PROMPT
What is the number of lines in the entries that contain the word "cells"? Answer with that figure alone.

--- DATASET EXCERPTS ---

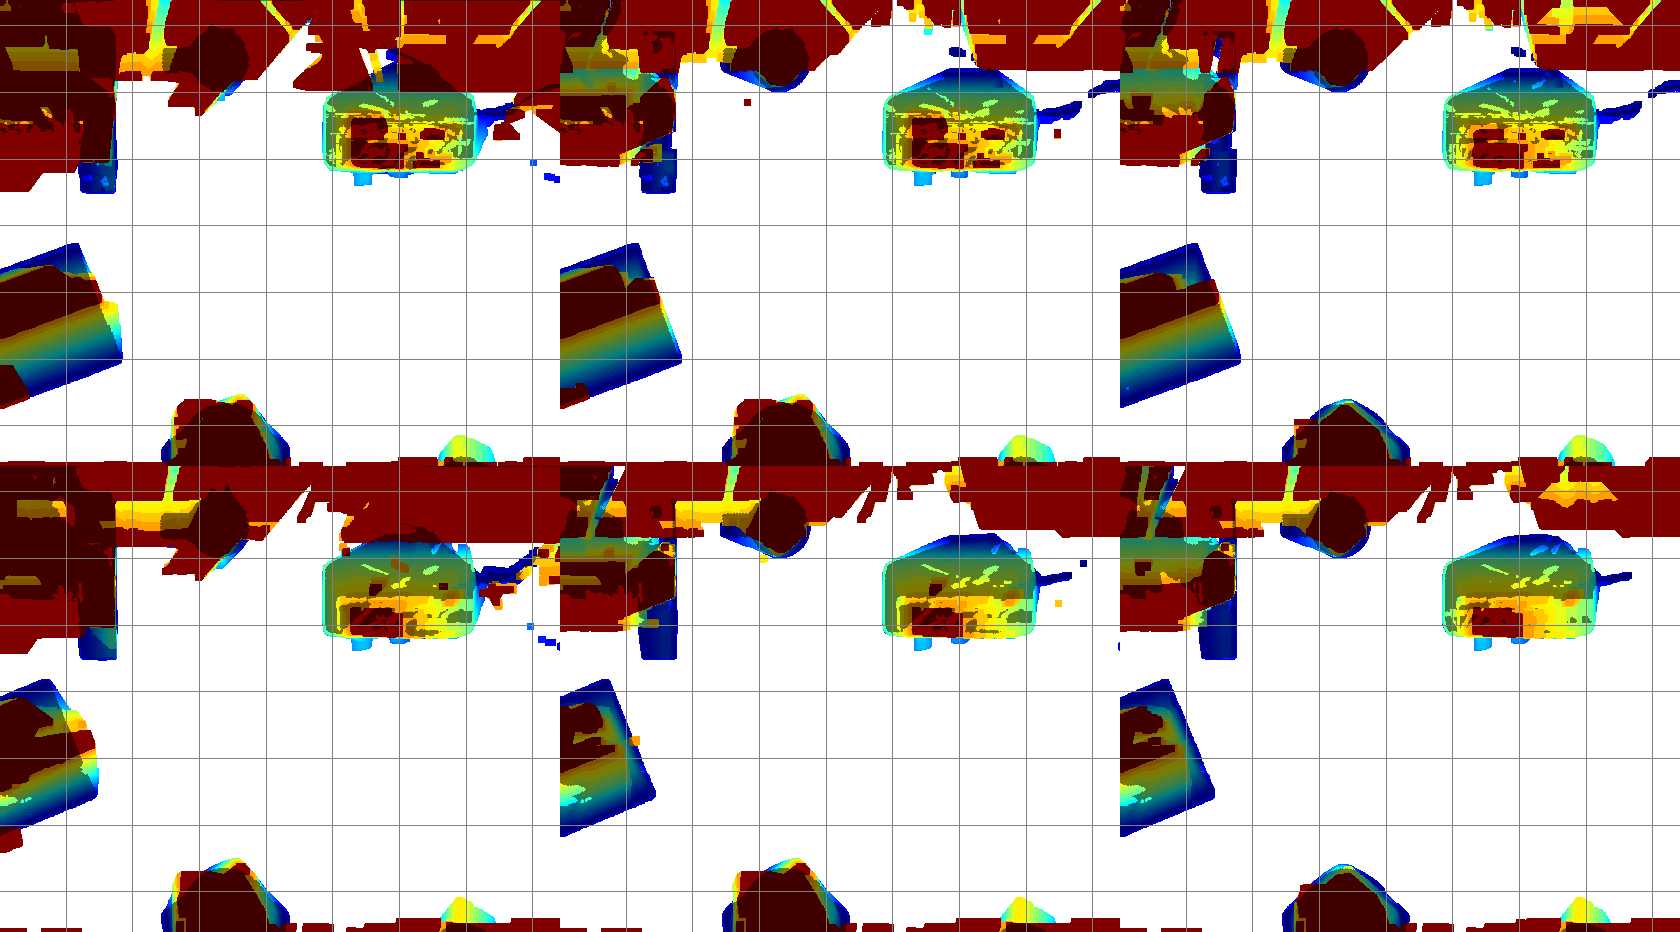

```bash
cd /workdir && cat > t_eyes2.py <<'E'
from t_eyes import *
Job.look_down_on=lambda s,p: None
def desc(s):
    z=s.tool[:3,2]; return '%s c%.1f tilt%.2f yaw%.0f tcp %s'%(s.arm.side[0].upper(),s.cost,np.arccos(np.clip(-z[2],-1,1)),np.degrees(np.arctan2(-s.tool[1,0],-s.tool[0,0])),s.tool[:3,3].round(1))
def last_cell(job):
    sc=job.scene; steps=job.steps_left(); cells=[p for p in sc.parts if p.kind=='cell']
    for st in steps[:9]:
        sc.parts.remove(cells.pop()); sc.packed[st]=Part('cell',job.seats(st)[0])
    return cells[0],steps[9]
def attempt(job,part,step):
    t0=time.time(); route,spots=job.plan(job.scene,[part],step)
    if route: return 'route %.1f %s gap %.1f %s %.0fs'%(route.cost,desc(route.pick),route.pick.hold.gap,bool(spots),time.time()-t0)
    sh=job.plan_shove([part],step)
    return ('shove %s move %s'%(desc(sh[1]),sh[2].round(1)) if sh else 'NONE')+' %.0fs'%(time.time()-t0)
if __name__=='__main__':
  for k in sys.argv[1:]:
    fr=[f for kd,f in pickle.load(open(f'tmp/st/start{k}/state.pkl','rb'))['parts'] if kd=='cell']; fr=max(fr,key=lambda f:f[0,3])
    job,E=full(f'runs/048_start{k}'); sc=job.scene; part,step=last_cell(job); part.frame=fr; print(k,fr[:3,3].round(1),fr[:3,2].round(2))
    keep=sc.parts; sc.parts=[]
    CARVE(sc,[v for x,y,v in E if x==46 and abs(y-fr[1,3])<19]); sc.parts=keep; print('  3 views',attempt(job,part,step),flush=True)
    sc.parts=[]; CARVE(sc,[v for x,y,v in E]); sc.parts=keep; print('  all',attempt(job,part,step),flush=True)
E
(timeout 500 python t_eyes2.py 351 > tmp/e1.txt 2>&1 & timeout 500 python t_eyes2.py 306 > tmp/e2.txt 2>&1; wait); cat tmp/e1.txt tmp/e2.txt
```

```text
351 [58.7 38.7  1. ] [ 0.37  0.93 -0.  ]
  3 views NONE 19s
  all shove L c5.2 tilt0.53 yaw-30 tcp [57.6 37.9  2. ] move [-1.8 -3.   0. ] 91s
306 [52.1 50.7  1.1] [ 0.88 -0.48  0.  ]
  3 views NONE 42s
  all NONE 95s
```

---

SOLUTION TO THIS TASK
3